Zhao Defeng rugió furioso:
—¿El alcance no es suficiente? Entonces acérquense y disparen.
—El acelerador está roto. No podemos aumentar la velocidad. No podemos alcanzarlos. —explicó la tripulación sonrojándose.
¡Boom!
Uno de los tripulantes se convirtió instantáneamente en cenizas sin siquiera tener tiempo de gritar.

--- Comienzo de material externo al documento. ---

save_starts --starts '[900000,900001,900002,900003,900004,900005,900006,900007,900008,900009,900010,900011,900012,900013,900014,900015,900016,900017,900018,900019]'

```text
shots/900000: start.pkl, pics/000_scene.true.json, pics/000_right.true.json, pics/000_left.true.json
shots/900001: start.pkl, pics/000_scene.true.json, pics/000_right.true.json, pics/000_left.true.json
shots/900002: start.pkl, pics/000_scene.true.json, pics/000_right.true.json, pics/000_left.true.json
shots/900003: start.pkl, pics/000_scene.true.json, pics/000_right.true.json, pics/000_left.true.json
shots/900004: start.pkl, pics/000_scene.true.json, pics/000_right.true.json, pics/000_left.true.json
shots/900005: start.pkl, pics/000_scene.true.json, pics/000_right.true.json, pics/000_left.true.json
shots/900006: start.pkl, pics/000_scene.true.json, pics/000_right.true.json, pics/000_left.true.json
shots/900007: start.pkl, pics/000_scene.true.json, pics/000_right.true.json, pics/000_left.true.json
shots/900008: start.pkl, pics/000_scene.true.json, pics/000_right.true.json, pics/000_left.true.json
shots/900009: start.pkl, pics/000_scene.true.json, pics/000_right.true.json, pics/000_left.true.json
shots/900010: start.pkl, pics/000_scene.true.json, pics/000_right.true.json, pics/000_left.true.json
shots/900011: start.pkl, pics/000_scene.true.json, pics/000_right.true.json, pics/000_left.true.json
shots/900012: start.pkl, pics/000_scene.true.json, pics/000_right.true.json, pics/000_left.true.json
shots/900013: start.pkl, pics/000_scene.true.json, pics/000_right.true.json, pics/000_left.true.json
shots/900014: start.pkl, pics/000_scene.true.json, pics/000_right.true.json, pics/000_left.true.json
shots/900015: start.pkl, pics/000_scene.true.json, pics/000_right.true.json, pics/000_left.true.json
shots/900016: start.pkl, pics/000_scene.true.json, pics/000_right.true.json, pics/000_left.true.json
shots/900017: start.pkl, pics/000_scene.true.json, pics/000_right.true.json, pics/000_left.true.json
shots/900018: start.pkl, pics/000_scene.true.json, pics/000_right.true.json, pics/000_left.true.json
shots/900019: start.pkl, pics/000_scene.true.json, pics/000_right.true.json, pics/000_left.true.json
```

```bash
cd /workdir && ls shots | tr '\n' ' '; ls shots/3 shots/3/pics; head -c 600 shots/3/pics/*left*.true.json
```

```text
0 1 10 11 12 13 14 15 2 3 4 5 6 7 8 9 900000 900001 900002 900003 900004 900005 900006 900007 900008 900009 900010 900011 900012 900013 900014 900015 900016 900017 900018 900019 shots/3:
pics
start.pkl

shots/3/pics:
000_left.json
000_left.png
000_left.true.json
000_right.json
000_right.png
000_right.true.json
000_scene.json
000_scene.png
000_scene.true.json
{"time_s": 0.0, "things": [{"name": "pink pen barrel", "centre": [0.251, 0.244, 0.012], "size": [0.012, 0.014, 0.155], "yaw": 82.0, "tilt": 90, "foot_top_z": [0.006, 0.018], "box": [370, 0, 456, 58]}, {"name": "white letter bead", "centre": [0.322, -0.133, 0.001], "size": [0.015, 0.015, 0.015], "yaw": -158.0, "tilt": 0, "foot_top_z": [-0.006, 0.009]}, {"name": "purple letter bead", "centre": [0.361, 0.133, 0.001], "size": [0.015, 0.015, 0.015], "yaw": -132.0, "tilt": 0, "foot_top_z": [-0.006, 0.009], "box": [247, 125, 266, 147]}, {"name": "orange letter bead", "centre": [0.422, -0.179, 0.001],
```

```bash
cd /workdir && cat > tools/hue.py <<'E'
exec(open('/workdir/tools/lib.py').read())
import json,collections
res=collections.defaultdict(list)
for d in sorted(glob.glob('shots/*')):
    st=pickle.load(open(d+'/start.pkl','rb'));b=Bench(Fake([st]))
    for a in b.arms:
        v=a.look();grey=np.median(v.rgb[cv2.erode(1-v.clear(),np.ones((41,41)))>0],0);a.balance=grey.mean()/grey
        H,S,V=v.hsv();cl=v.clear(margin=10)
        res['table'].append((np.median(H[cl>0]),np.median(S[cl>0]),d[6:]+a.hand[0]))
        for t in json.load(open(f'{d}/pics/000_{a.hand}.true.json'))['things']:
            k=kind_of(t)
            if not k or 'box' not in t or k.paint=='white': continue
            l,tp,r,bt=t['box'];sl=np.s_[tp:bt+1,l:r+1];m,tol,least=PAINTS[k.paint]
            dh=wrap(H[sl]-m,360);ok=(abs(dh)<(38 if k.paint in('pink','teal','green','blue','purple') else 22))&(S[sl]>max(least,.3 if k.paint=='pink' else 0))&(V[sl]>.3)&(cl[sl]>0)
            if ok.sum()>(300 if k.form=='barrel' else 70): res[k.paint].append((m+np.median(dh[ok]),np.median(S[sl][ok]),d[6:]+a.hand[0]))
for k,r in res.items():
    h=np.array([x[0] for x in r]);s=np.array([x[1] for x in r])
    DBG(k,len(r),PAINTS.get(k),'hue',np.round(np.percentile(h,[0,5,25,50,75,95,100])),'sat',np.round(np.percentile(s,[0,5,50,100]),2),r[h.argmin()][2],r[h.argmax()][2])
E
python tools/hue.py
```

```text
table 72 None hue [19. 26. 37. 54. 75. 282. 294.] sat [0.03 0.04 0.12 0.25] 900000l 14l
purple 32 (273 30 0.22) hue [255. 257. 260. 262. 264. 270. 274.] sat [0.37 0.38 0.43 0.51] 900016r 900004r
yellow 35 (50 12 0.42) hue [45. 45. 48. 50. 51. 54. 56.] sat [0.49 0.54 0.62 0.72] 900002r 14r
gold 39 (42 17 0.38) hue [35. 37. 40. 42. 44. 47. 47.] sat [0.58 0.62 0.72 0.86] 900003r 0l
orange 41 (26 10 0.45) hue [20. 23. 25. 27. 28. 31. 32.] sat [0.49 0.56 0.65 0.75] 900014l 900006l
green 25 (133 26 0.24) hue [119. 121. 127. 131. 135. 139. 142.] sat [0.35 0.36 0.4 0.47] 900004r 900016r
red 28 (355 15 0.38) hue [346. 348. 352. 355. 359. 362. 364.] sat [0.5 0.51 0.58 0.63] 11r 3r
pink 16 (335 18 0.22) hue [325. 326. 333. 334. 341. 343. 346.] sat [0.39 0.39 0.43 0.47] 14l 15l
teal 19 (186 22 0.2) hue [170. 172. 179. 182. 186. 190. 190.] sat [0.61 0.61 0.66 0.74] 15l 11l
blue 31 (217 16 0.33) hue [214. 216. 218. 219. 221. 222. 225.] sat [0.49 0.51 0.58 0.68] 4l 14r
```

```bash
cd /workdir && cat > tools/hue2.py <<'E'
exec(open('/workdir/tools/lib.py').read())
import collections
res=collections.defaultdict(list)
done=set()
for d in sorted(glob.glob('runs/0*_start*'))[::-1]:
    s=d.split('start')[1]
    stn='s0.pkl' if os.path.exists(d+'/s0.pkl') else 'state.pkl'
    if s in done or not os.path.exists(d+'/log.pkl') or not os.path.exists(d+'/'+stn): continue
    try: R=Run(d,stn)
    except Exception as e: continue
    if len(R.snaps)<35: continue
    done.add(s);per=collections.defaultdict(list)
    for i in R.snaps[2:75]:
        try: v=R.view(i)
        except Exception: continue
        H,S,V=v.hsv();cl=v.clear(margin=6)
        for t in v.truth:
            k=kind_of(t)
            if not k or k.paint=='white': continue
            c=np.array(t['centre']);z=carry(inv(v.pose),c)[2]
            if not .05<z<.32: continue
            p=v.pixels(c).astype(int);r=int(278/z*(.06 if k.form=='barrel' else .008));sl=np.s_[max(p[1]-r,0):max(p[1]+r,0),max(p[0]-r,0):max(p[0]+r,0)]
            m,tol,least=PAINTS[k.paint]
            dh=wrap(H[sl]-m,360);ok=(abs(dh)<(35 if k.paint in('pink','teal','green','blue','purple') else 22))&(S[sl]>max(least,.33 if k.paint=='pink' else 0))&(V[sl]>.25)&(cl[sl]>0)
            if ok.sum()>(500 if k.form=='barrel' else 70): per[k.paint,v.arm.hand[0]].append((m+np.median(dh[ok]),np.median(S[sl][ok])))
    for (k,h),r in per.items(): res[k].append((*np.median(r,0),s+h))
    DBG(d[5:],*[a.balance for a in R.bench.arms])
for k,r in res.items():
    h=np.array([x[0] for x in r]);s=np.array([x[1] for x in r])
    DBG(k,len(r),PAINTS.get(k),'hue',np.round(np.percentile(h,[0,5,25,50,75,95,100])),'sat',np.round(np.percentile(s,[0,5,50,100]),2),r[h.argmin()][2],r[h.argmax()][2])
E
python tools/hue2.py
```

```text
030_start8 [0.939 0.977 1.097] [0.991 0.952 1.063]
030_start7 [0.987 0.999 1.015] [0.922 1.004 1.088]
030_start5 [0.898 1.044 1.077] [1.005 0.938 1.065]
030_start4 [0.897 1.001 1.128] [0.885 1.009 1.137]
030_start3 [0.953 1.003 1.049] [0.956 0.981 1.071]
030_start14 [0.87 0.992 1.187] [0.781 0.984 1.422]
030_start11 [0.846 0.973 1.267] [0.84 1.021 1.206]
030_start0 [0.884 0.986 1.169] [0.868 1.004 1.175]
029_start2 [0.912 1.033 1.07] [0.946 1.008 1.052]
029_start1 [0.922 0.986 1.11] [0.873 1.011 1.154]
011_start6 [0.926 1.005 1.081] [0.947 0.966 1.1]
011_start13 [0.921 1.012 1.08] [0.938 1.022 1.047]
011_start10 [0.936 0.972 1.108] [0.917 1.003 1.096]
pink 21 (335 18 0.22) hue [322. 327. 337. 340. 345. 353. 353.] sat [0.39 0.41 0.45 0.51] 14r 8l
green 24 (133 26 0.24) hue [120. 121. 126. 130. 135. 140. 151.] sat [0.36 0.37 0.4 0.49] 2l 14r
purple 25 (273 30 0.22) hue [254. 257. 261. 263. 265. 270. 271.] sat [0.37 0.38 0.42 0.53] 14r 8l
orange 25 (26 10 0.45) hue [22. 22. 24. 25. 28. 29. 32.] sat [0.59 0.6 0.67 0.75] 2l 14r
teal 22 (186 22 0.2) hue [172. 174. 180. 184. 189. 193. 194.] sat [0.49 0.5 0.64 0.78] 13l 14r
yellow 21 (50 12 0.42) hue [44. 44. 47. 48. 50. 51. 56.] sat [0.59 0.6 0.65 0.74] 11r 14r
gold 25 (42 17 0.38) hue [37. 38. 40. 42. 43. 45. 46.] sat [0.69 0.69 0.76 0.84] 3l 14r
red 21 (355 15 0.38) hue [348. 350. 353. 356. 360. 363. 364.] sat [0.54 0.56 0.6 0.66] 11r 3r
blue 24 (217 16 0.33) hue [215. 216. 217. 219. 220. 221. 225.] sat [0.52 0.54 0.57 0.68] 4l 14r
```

Al ver aquella escena, el resto de la tripulación entró en pánico.
Zhao Defeng apretó los dientes y miró a la gente a su alrededor.
¡Un montón de inútiles!
—¡La nave se hunde! ¡La nave se hunde!
Sintiendo cómo la nave comenzaba a hundirse, Qi San y los demás se desesperaron de inmediato.
—¡Saquen los botes salvavidas! ¡Saquen los botes salvavidas! —gritó apresuradamente Qi San.
Zhao Defeng observó al grupo en pánico.
—¡Cálmense todos!
La nave se inclinó bruscamente hacia un lado y la tripulación, incapaz de controlar el miedo, corrió hacia los botes salvavidas.
—Se hunde, realmente se hunde. —Mo Fei miró la nave del otro lado.
Qian Ye suspiró con pesar.
—En serio, una nave de clase plata vale muchísimos cristales estrella. Qué desperdicio que termine hundiéndose así.
—Cuidado, alguien viene. —advirtió Lou Yu.
—¡Es ese viejo ratón de nivel nueve! ¡Disparen, disparen, disparen! ¡Disparen a ese viejo! —gritó apresuradamente Qian Ye.
Zhao Defeng volaba hacia ellos mientras todos los cañones apuntaban en su dirección, obligándolo a retroceder.
Mo Fei observó a Zhao Defeng esquivando en el aire y le dijo a Lou Yu:
—Ese viejo no parece tener mucha energía estelar restante. ¿Quieres probar suerte?
Mo Yi dudó.
—Es demasiado arriesgado.
Mo Fei se encogió de hombros.
—¿Cómo puedes hacerte rico si no tomas riesgos? No es fácil hacerse rico, ¿sabes?
Los ojos de Zheng Xuan ardieron con entusiasmo.
—Yo iré.
—¡Zheng Xuan! —gritó apresuradamente Mo Yi.
Pero Zheng Xuan ya había desaparecido.
Qian Ye y Lou Yu lo siguieron inmediatamente.